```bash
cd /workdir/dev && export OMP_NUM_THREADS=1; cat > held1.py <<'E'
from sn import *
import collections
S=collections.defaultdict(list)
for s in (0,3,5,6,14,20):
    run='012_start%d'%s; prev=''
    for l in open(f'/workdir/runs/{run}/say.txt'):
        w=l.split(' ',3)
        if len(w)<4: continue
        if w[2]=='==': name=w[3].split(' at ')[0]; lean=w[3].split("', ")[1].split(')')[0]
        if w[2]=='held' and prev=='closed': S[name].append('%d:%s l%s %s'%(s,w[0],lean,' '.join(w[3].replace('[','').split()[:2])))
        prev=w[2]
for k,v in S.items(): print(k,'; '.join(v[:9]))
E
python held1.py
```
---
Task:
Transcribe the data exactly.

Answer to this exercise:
```bash
cd /workdir/dev && export OMP_NUM_THREADS=1; cat > held1.py <<'E'
from sn import *
import collections
S=collections.defaultdict(list)
for s in (0,3,5,6,14,20):
    run='012_start%d'%s; prev=''
    for l in open(f'/workdir/runs/{run}/say.txt'):
        w=l.split(' ',3)
        if len(w)<4: continue
        if w[2]=='==': name=w[3].split(' at ')[0]; lean=w[3].split("', ")[1].split(')')[0]
        if w[2]=='held' and prev=='closed': S[name].append('%d:%s l%s %s'%(s,w[0],lean,' '.join(w[3].replace('[','').split()[:2])))
        prev=w[2]
for k,v in S.items(): print(k,'; '.join(v[:9]))
E
python held1.py
```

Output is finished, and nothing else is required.